Raph grimaça. Il attrapa ses clefs qu'il ne pouvait mettre nulle part et tout deux prirent la direction de la soirée. Même la pluie, le vent et la boue ne purent le détourner de son but. Il était décidé. Il n'arrivait de toute façon pas à faire sans lui. Et puisque de toute façon tous les amis étaient déjà persuadés qu'ils couchaient ensemble depuis des années dans la plus grande sérénité, qu'est-ce qui le retenait encore ? Leurs parents étaient loin, ils étaient adultes et libres de ce qu'ils faisaient désormais.

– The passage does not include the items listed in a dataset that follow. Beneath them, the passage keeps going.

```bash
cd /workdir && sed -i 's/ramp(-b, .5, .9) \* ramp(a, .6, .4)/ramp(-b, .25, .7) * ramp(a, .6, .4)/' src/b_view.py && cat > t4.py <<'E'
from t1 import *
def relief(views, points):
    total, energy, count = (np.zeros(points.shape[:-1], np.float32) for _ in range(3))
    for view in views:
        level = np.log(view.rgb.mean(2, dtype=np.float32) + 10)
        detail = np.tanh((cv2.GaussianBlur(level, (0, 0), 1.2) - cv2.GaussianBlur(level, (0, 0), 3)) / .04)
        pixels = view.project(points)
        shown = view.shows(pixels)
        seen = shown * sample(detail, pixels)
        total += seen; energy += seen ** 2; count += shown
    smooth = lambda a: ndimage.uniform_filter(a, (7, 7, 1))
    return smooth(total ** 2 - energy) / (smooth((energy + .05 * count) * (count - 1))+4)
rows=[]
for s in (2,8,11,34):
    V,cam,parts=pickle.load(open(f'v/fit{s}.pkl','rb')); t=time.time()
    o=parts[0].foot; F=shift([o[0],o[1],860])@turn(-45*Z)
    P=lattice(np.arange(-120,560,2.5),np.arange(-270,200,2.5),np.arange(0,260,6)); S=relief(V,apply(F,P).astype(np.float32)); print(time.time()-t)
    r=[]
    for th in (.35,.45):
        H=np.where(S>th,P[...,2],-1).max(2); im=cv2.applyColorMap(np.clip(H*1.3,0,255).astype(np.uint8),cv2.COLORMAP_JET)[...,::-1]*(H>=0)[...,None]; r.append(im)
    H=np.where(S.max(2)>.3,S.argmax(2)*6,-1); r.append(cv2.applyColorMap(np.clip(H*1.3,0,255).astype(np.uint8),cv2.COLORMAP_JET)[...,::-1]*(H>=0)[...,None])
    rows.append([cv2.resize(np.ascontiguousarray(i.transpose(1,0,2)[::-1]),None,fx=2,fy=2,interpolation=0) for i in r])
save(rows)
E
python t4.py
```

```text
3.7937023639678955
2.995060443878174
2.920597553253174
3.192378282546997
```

Il ne dit rien à ses autres amis qu'il salua en arrivant. Chacun fut content qu'il soit venu, le félicitèrent pour son costume et lui offrirent un verre. Il ne fit attention à rien de cela. Quelques minutes après son arrivée, assis au fond d'un fauteuil, il repéra cette fille aux cheveux roses qui était devenue la meilleure amie de Dari depuis la rentrée. Il ne la lâchait pas du regard, si bien que se sentant observée, elle finit par tourner les yeux vers lui. Ils se défièrent quelques secondes, puis la première elle se détourna et s'engagea au milieu du groupe de personnes qui dansaient.

Raph s'en voulu. Il ne l'avait pas vu. Pas reconnu. Alors que c'était lui qu'il cherchait. La fille aux cheveux roses alla jusqu'à lui, puis montra Raph du doigt. Dari posa un regard si infime, si bref, comme un coup de vent sur Raph avant de se détourner et de se remettre à danser. Il portait un costume de fée. Raph n'en revenait pas, un costume fait en tissu vert, comme une toge de romain serrée à sa taille, si transparent qu'on voyait qu'il portait un caleçon noir en dessous. Et sur son visage, de longues larmes en paillettes. Son corps si dénudé pour lui qui était si pudique, lui qui dansait seul alors qu'il détestait danser devant les autres.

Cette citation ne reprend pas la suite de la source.